Re: RARA-AVIS: Sensitive detectives


a.n.smith (ansmith@netdoor.com)
Wed, 1 Dec 1999 06:49:35 -0600


> Hardboiled is an attitude, not a style or a genre. There are genres
within it,
> or types, like the hardboiled private eye story. But it really depends on
what
> you'll let past the doorkeeper.

It's a combination. Most hardboiled writing has been associated with the crime genre, but I'm in complete agreement with you that we find it in literary writing as well. I'm not interested in locking it in place--which is why I thought that asking what is "truly hardboiled" shows someone who must think there is a strict formula.
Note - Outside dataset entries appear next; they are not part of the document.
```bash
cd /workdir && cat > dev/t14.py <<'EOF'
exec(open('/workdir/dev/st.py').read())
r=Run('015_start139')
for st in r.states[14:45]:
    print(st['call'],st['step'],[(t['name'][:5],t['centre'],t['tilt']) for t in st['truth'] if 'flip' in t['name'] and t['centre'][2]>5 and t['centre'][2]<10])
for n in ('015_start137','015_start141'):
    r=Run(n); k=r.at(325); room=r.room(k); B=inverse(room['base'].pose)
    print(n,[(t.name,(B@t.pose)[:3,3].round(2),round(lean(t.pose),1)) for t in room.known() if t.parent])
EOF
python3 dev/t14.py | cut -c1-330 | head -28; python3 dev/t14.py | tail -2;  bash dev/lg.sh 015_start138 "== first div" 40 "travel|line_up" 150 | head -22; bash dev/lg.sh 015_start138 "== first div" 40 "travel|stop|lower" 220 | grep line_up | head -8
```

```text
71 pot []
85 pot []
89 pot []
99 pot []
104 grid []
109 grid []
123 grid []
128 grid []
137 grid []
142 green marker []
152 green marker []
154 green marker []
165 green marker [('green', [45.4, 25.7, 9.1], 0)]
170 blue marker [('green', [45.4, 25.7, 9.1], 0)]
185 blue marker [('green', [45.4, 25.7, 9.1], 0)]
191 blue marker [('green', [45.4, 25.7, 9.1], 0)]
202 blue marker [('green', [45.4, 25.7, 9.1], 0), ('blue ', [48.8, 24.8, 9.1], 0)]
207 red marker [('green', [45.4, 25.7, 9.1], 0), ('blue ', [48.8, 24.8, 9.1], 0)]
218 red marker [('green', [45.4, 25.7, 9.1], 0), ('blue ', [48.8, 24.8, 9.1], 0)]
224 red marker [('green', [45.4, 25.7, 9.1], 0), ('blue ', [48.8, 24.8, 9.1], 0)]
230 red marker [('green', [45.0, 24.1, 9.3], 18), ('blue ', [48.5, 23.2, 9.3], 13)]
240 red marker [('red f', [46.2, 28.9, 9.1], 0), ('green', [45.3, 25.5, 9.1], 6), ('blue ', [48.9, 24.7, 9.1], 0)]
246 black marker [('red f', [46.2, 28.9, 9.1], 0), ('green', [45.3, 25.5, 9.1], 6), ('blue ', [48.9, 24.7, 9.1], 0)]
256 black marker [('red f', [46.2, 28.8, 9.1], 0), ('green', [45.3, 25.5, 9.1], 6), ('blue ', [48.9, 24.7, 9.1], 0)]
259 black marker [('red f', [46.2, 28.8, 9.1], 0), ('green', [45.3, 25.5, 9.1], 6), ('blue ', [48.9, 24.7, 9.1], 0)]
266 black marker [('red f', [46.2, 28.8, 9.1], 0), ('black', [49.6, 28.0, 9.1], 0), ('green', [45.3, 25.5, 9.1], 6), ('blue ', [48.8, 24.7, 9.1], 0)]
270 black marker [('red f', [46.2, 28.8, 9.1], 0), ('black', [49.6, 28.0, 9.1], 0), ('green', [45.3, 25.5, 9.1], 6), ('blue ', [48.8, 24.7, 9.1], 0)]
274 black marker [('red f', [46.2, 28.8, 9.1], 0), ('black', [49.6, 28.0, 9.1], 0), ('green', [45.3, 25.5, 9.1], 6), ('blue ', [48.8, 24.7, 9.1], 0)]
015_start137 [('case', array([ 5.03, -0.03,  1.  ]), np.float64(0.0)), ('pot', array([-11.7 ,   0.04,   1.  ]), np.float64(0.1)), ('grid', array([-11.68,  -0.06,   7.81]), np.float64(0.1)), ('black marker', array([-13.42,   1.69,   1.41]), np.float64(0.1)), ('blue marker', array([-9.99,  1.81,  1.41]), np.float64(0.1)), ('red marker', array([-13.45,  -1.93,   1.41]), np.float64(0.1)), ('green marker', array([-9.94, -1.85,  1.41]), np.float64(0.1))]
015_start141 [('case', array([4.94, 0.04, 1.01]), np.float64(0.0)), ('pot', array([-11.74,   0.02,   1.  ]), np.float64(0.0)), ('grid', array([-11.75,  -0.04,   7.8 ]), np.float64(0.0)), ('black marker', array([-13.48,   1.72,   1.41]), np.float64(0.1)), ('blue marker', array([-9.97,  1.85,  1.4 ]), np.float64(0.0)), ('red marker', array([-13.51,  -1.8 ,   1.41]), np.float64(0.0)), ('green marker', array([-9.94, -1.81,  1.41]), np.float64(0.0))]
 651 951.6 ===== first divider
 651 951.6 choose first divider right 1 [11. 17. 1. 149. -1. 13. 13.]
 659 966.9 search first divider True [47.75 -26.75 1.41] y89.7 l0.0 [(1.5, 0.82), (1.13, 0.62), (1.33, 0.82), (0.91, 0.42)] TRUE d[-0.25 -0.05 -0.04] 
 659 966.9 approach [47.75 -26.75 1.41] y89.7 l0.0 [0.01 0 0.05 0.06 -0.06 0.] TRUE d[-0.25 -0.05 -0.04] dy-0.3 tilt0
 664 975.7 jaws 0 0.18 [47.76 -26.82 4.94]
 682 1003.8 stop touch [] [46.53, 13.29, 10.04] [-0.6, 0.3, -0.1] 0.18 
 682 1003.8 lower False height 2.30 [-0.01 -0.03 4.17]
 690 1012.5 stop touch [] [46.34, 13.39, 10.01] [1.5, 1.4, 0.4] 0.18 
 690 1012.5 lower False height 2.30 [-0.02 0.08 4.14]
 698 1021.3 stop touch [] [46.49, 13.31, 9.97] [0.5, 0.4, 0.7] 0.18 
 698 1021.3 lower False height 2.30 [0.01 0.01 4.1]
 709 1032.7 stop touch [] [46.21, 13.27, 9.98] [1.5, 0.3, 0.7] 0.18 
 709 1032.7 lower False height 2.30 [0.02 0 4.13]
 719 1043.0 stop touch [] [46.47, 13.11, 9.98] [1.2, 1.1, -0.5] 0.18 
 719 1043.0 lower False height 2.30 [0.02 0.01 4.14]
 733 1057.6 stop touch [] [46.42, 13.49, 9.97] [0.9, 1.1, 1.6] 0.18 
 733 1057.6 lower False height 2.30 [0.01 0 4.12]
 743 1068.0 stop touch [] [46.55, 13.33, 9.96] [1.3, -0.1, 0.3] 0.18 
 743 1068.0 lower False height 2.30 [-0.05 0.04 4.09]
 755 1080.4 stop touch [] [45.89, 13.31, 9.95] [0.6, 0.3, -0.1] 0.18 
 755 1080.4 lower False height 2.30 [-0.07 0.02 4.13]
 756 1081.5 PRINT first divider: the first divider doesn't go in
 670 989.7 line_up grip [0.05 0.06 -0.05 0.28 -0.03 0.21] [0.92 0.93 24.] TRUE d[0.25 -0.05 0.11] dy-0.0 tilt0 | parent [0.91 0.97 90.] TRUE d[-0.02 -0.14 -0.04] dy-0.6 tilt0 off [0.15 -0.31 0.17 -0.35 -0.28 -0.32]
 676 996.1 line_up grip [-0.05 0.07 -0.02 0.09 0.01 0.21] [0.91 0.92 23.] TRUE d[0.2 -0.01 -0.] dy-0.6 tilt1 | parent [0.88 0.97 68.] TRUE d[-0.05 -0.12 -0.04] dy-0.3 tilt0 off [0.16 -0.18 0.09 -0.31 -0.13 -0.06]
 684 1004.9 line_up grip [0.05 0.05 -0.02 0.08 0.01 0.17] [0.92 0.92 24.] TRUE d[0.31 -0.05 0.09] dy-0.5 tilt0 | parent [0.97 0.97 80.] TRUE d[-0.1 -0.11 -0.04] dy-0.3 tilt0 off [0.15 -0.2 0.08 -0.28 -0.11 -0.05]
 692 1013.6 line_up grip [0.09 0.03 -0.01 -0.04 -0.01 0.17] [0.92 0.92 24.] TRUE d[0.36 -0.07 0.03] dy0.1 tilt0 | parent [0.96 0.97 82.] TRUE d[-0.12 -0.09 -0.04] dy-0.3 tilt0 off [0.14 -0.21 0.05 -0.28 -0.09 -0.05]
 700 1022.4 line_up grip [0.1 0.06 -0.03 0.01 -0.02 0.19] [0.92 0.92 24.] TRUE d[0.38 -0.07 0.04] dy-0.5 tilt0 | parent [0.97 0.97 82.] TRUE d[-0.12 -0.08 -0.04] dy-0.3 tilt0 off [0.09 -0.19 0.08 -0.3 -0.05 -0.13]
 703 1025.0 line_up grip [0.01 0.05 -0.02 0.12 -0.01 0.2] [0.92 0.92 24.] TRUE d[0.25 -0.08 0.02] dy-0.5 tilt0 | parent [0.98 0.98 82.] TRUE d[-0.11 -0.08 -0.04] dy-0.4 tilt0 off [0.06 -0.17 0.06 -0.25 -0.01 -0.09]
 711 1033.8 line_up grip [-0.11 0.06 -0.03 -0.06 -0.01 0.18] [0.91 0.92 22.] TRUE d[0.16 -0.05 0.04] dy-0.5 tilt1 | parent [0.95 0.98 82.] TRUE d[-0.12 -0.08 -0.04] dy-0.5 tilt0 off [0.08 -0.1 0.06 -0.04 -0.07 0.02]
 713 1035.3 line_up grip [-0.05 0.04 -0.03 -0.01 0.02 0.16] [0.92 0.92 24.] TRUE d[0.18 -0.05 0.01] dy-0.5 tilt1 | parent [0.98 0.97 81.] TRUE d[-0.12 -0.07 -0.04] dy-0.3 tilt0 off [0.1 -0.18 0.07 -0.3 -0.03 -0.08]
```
I'm working on an article comparing Jean Rhys to Hammett. She wasn't a crime writer, but her attitude and worldview seems hardboiled to me. The early novels, where the lead is always a single woman involved with married men, dangerous men, one-night-stands, and lots of alcohol. She had a nice writing style, much more stark than the modernist Europeans at the time, certainly sharing quite a lot with Hammett and Chandler and Cain's prose.

So I can agree that it is an attitude, but not one that demands a particular characterization or set of standards. And I do think style has a lot to do with it, since that's the prose and the language working there. Regardless of all the great literary writers who fall into the hardboiled category, my favorites are still the ones who write about crime.